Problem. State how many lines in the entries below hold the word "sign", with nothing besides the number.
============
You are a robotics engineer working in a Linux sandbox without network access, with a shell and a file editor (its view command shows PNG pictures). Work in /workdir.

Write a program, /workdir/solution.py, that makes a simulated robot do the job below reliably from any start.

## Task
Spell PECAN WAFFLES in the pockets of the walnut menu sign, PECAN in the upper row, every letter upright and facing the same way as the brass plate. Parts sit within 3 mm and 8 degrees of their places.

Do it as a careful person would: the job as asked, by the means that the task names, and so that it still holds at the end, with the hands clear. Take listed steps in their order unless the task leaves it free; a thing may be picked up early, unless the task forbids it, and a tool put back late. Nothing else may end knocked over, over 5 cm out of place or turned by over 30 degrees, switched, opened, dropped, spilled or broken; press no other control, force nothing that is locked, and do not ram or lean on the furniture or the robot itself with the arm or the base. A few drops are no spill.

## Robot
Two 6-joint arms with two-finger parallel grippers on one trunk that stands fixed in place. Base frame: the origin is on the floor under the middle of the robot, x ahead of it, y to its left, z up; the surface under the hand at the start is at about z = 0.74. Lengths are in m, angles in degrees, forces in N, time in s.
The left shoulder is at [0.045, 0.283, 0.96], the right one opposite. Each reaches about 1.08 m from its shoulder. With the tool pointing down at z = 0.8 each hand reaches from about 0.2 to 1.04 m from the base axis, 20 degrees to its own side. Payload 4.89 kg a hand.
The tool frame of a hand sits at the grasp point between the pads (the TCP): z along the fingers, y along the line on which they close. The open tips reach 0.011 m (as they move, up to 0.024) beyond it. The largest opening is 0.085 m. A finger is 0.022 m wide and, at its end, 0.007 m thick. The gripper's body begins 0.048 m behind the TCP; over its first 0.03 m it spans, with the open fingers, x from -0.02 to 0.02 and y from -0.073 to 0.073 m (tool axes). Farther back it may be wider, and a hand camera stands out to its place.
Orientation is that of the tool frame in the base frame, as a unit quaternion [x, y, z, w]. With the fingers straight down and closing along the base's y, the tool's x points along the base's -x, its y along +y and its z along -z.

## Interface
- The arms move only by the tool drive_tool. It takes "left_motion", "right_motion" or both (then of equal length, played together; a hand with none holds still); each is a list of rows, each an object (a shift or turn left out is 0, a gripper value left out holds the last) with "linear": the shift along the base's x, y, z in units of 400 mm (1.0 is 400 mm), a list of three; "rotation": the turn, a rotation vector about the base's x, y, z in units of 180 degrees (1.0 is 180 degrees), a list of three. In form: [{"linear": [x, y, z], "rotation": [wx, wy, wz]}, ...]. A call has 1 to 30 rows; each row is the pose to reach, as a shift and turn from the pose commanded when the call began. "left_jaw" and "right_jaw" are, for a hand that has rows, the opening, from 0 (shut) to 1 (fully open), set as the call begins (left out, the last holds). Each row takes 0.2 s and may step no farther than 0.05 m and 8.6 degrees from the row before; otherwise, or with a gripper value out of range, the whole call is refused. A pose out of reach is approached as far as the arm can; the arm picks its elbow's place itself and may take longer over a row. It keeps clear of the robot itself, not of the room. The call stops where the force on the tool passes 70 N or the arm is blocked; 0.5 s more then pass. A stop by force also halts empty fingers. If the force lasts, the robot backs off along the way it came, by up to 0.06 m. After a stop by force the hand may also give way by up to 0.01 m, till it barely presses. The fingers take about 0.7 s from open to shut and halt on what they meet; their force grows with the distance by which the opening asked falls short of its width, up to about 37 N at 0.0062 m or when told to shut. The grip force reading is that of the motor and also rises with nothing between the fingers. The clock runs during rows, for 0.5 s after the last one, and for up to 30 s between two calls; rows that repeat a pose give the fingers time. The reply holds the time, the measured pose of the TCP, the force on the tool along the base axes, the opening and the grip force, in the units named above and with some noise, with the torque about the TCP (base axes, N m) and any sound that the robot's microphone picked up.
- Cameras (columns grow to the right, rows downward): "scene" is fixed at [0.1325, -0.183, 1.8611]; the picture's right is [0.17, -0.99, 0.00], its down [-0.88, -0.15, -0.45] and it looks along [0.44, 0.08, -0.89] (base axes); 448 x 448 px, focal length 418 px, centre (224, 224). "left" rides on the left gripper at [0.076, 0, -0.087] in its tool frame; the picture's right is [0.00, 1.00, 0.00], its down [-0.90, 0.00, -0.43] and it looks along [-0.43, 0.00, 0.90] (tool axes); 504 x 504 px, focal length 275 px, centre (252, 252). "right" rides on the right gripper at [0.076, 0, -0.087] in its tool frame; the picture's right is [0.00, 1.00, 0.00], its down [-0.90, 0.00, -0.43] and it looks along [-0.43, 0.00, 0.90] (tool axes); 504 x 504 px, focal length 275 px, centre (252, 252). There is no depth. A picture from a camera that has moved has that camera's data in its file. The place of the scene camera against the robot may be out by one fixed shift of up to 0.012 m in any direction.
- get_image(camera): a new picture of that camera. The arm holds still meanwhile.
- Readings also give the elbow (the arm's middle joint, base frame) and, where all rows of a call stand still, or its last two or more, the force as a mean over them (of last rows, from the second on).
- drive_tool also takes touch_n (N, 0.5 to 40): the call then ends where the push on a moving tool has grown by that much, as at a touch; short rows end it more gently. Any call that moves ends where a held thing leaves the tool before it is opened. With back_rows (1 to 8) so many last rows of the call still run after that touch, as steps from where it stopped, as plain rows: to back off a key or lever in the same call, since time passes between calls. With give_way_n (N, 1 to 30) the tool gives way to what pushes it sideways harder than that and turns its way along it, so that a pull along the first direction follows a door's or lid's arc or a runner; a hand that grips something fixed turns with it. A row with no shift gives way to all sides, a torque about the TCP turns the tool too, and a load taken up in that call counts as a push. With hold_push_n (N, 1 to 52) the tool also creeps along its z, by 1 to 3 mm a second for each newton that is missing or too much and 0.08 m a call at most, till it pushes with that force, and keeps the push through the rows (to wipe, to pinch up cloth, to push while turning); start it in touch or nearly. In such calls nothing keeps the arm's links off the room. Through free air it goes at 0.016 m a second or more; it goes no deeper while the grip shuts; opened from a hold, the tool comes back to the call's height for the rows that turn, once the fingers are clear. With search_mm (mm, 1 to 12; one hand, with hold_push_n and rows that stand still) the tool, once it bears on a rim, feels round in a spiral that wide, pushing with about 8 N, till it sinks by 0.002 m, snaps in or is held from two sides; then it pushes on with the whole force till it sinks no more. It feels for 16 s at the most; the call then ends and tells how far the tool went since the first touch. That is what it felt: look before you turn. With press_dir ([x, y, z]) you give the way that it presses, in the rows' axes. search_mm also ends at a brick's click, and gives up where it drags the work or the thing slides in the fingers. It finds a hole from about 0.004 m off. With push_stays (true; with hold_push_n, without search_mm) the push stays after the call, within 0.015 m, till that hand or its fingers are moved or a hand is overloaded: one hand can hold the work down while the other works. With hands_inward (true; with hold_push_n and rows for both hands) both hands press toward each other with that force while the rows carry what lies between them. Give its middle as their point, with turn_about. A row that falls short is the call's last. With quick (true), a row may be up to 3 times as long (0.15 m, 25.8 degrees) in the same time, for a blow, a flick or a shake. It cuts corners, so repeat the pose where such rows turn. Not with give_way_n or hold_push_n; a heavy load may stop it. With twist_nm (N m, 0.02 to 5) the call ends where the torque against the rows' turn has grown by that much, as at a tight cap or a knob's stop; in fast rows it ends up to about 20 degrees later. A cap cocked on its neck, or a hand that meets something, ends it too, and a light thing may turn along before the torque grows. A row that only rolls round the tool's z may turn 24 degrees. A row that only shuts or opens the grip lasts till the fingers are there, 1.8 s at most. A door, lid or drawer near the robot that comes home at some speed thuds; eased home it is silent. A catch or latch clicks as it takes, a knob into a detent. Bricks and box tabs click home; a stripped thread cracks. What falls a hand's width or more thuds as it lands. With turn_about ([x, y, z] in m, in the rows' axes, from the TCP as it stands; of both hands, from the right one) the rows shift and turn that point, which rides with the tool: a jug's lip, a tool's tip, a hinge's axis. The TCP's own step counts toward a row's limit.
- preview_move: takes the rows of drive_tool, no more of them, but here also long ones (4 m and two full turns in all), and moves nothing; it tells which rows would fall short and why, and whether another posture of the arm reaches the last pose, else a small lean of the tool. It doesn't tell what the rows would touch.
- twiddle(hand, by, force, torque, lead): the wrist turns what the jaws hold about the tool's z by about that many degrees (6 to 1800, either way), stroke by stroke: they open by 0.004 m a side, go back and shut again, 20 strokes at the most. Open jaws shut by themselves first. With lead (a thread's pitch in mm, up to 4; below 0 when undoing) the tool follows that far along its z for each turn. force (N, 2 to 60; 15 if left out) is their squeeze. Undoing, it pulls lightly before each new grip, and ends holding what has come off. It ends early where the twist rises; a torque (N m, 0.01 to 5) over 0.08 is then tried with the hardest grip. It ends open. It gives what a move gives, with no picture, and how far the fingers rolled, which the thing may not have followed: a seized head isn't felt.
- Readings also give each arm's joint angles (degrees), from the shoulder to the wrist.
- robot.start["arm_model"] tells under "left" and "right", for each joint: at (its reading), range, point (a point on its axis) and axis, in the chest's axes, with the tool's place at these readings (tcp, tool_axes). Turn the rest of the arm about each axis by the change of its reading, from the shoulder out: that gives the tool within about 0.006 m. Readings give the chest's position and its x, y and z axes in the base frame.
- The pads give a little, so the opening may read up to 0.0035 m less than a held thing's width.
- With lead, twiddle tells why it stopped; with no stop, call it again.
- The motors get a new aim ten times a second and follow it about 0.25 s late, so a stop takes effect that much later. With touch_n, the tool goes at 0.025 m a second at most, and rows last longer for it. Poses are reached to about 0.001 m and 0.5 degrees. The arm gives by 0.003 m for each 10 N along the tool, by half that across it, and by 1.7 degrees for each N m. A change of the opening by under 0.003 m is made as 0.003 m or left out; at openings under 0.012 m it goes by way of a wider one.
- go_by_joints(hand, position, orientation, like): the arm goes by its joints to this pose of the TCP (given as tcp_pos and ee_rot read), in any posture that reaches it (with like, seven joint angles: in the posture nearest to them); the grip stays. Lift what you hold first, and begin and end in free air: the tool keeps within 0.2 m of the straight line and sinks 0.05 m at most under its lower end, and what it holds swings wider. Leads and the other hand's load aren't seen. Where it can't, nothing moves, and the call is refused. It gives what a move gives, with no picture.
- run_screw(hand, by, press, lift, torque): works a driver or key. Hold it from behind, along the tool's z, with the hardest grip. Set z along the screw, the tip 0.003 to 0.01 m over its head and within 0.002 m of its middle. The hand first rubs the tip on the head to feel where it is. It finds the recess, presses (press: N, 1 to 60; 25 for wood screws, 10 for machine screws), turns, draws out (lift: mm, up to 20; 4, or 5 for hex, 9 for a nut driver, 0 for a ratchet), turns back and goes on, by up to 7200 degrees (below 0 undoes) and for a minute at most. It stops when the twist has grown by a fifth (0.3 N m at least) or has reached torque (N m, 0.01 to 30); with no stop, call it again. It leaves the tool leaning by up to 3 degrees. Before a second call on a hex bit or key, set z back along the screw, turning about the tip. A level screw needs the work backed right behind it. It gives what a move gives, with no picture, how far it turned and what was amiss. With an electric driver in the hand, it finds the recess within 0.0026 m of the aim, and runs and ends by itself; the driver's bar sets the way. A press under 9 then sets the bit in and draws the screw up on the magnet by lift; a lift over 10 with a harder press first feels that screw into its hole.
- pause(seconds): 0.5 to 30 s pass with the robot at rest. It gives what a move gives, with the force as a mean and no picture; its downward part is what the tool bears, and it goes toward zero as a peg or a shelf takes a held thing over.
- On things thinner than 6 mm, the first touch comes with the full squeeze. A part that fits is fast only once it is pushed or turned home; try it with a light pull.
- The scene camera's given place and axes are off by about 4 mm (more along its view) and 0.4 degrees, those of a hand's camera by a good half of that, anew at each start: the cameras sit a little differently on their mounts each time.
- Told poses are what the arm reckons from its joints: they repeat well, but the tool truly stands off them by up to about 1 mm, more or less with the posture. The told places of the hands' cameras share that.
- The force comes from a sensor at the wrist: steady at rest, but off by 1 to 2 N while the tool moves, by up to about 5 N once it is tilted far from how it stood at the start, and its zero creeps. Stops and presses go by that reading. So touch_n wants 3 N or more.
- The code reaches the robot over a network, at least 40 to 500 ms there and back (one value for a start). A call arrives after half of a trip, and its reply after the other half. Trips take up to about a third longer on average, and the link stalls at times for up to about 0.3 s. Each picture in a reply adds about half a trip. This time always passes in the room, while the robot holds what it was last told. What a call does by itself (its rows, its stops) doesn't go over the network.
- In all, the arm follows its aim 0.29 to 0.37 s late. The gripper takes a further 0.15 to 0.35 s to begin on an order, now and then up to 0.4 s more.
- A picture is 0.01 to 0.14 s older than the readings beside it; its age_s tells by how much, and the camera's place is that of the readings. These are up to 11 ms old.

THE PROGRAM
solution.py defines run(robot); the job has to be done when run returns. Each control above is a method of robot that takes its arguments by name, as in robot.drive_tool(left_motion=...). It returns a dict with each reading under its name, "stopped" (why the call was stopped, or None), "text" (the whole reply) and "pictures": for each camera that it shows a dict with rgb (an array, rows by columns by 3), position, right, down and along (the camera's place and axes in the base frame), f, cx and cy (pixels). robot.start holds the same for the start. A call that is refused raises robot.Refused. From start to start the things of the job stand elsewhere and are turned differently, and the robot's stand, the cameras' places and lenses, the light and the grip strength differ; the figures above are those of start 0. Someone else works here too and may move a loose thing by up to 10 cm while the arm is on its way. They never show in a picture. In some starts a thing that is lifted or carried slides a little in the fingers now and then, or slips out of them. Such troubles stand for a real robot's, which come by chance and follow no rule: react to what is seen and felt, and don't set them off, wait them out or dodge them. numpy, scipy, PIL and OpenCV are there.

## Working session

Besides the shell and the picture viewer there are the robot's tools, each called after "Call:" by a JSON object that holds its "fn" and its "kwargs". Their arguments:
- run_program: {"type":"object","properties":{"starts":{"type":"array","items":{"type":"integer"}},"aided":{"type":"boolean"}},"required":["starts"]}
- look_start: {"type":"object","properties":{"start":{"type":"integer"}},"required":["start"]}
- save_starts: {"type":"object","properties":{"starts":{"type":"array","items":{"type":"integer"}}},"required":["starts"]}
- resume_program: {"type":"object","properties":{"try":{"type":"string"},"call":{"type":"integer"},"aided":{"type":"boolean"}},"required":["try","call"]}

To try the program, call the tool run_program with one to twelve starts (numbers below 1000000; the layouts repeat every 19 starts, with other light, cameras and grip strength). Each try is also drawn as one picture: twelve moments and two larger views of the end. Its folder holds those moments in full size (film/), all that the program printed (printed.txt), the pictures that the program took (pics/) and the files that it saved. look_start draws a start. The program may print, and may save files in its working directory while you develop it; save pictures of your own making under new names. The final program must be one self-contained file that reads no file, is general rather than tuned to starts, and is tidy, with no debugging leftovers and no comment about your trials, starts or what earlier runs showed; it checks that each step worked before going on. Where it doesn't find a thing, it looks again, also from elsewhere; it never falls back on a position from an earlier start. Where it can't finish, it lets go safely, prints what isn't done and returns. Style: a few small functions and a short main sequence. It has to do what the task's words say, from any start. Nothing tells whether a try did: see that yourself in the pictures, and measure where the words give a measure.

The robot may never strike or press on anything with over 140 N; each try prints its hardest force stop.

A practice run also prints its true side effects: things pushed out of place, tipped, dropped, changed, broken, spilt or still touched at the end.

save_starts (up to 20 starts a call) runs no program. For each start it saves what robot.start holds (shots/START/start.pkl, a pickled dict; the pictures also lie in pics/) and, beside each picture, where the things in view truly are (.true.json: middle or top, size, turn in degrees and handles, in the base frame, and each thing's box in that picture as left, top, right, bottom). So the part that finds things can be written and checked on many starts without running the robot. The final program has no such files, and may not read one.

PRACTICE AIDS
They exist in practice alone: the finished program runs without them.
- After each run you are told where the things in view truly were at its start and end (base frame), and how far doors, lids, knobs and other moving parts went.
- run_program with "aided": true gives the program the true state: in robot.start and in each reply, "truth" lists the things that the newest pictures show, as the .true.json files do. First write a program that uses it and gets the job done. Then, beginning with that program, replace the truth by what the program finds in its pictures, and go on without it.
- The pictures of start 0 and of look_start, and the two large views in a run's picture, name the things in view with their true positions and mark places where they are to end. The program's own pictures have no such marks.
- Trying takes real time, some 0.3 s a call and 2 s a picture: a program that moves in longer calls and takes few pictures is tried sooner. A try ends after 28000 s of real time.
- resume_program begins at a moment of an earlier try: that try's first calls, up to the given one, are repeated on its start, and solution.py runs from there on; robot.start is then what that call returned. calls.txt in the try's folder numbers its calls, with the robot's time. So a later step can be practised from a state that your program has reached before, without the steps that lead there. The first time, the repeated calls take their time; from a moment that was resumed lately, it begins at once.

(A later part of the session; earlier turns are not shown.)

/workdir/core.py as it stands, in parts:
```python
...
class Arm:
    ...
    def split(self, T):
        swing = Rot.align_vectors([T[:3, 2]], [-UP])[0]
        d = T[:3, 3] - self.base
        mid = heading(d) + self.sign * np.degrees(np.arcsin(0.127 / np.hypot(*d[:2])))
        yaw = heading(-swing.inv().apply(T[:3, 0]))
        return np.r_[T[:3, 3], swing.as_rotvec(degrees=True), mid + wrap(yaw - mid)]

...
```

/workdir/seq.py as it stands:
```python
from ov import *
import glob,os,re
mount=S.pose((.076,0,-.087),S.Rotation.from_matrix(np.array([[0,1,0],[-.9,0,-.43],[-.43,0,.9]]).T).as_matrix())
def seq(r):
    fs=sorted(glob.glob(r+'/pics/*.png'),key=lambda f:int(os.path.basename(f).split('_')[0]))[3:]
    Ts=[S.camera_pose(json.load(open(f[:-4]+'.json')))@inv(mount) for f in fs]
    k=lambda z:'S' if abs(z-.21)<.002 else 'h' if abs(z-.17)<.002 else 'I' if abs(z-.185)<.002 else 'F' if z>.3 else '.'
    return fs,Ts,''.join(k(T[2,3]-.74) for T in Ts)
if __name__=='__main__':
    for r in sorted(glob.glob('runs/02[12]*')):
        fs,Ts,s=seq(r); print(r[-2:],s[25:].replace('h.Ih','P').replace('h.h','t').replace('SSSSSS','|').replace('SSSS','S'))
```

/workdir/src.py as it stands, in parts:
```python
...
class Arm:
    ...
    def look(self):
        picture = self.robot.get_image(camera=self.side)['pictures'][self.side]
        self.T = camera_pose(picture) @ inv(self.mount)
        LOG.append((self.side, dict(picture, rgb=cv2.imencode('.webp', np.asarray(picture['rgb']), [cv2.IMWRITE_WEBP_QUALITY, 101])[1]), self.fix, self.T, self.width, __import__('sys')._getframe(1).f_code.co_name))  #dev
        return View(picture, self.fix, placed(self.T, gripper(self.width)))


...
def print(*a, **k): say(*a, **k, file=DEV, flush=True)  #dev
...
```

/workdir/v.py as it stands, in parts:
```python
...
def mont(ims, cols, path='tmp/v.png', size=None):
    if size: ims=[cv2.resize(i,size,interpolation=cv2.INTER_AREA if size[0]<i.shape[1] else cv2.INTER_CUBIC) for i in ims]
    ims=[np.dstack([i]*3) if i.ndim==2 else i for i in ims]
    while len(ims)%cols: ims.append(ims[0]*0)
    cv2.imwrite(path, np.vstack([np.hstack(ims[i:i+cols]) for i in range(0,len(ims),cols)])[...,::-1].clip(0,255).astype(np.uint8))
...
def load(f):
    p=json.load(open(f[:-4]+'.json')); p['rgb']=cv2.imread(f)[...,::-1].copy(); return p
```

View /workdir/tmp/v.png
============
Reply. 2